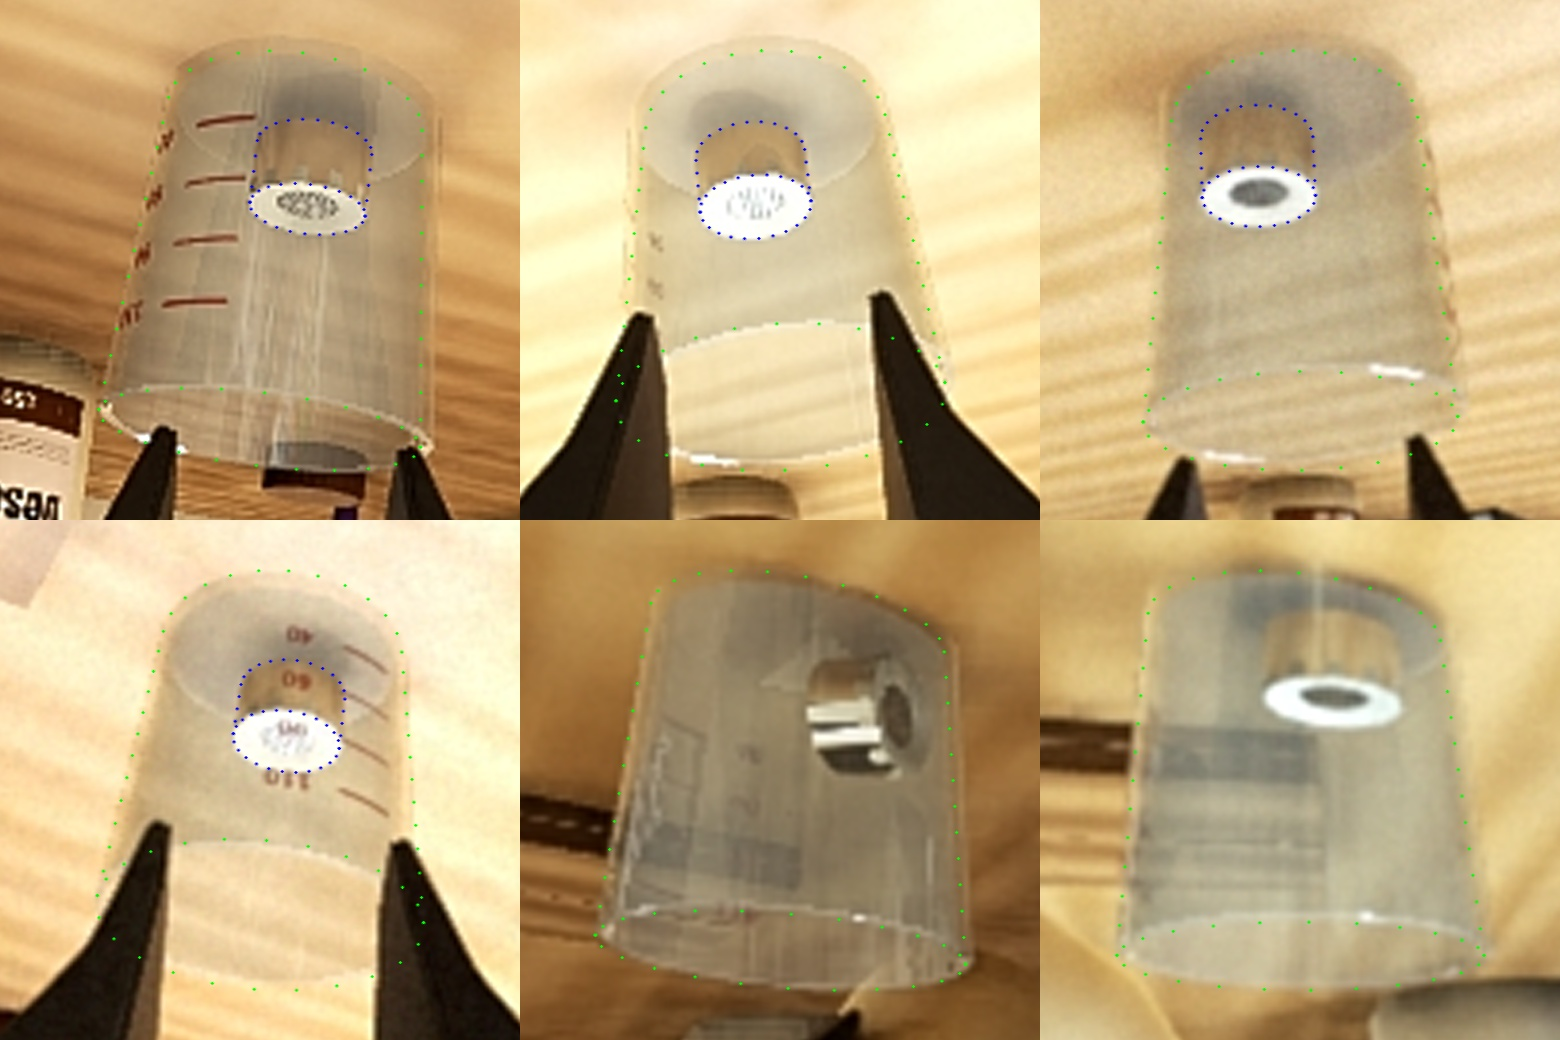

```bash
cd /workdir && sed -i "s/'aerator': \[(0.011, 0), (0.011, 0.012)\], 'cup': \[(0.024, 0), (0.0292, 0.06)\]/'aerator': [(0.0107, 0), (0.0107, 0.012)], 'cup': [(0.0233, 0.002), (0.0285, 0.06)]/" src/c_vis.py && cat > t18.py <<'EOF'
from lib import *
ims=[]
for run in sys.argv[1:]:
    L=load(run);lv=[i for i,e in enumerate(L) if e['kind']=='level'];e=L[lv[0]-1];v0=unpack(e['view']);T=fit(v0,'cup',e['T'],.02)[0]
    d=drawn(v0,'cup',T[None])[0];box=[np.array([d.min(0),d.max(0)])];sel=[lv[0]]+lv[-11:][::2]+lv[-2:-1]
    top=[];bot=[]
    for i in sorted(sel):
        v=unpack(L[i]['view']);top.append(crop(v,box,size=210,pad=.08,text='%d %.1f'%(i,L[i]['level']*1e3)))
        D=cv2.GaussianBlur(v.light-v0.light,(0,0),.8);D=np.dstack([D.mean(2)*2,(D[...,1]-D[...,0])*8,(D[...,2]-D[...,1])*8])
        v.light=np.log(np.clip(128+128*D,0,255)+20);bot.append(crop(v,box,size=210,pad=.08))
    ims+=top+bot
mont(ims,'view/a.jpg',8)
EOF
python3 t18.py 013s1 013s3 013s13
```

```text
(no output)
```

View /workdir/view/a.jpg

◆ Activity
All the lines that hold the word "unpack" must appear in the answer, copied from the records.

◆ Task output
    L=load(run);lv=[i for i,e in enumerate(L) if e['kind']=='level'];e=L[lv[0]-1];v0=unpack(e['view']);T=fit(v0,'cup',e['T'],.02)[0]
        v=unpack(L[i]['view']);top.append(crop(v,box,size=210,pad=.08,text='%d %.1f'%(i,L[i]['level']*1e3)))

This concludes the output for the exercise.